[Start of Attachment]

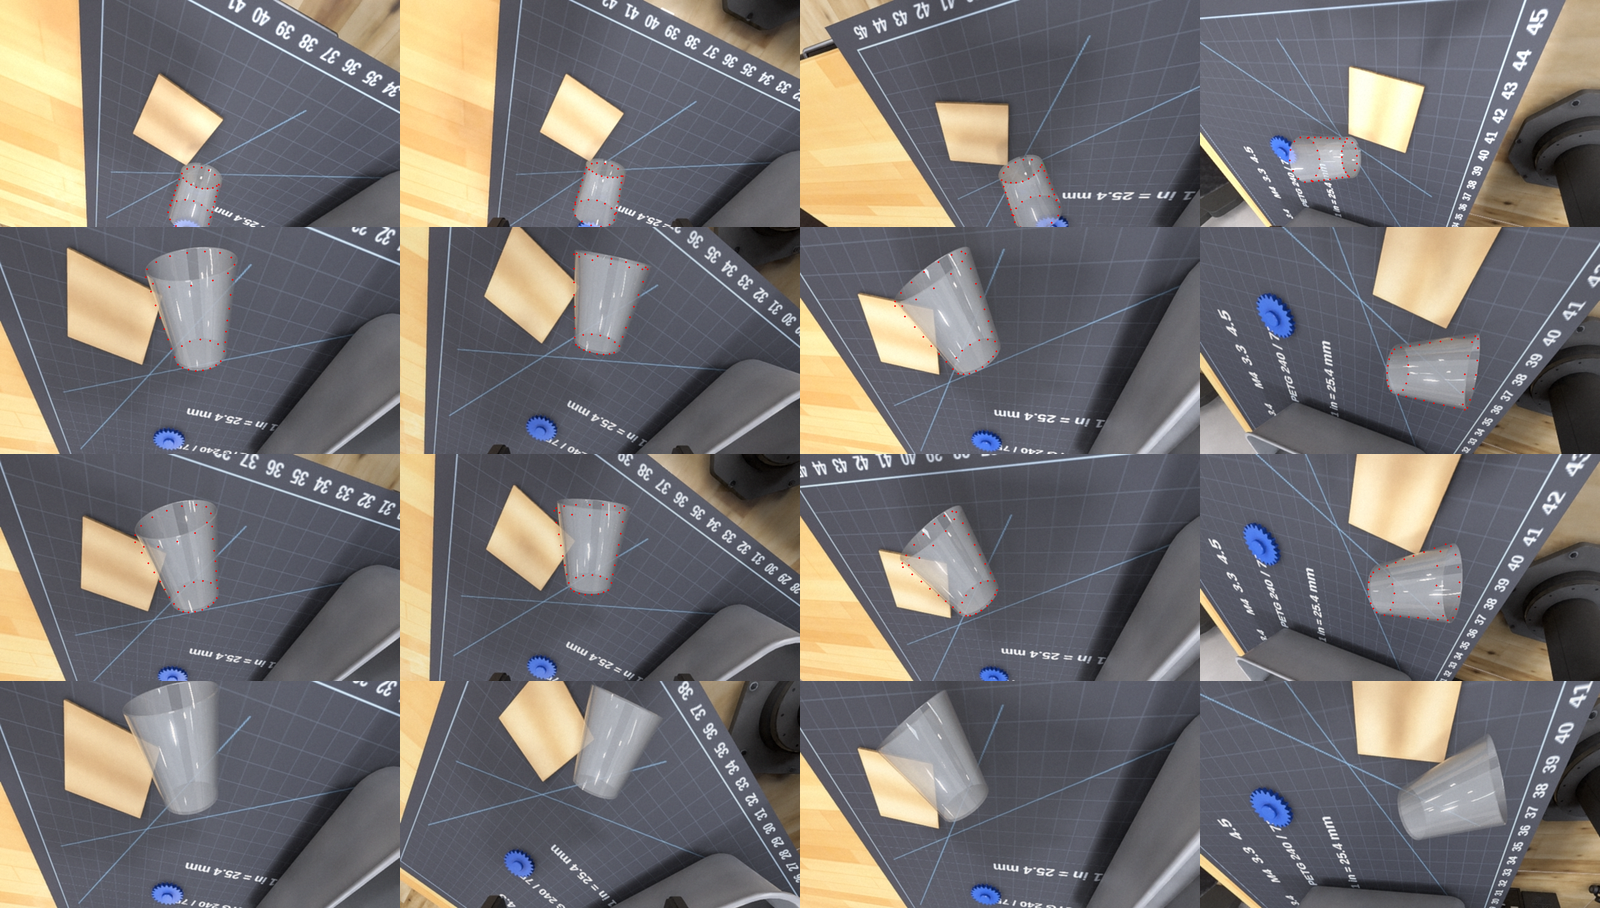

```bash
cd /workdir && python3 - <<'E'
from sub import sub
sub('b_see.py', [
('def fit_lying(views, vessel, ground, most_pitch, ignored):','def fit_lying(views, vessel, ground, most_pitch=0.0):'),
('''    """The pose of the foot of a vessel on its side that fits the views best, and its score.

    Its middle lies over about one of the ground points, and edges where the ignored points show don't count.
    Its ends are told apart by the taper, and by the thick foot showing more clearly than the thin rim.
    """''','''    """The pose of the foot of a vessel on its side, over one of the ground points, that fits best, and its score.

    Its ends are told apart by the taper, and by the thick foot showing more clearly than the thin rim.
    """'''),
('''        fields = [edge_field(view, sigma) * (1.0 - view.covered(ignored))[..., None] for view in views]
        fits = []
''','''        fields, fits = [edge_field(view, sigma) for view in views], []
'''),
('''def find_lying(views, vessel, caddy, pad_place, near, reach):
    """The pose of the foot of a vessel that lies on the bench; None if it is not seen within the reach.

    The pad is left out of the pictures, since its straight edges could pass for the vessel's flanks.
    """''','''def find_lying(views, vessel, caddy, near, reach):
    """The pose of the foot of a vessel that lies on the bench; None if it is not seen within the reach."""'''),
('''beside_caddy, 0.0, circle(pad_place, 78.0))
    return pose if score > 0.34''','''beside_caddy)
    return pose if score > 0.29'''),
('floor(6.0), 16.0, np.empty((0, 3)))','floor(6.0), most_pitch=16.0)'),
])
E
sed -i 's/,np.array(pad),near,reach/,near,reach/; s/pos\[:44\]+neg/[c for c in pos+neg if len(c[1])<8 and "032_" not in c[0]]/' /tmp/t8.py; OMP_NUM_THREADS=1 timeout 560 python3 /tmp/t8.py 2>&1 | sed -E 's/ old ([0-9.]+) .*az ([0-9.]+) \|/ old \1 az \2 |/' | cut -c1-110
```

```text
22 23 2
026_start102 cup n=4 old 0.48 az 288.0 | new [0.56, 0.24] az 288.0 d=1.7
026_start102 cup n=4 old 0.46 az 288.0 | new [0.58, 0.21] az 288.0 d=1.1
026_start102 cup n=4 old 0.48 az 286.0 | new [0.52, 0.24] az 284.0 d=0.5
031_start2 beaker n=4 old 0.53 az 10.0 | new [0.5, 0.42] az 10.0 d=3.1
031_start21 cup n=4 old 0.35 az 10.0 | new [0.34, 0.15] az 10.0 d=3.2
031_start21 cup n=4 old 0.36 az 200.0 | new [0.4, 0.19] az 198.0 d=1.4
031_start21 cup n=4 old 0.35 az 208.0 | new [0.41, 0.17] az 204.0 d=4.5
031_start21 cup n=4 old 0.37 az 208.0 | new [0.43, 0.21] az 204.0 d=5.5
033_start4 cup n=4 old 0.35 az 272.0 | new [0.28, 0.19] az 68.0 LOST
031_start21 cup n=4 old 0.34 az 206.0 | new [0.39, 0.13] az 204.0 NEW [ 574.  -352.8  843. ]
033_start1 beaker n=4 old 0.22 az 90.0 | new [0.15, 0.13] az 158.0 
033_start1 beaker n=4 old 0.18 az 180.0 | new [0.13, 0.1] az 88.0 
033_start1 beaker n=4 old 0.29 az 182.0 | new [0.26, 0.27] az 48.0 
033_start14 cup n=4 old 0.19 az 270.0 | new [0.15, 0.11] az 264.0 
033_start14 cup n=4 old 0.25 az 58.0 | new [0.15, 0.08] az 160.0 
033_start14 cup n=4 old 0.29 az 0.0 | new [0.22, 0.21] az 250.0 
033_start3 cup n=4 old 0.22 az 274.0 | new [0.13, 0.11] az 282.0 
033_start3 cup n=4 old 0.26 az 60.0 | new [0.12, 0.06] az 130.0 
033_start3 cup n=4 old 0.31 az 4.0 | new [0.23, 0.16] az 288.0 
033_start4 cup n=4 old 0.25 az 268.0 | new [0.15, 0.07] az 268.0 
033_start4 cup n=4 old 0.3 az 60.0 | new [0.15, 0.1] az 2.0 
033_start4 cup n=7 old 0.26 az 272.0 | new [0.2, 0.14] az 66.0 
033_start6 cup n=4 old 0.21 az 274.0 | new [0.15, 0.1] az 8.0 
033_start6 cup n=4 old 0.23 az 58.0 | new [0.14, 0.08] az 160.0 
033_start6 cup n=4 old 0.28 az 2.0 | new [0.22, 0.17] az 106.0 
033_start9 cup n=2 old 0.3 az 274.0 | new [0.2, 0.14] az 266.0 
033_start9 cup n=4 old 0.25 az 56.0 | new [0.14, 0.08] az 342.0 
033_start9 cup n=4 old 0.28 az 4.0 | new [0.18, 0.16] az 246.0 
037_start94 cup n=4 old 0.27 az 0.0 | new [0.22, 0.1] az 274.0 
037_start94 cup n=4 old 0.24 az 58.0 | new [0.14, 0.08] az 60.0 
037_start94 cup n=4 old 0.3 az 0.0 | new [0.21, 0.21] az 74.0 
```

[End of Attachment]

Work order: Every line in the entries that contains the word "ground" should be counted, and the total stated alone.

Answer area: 3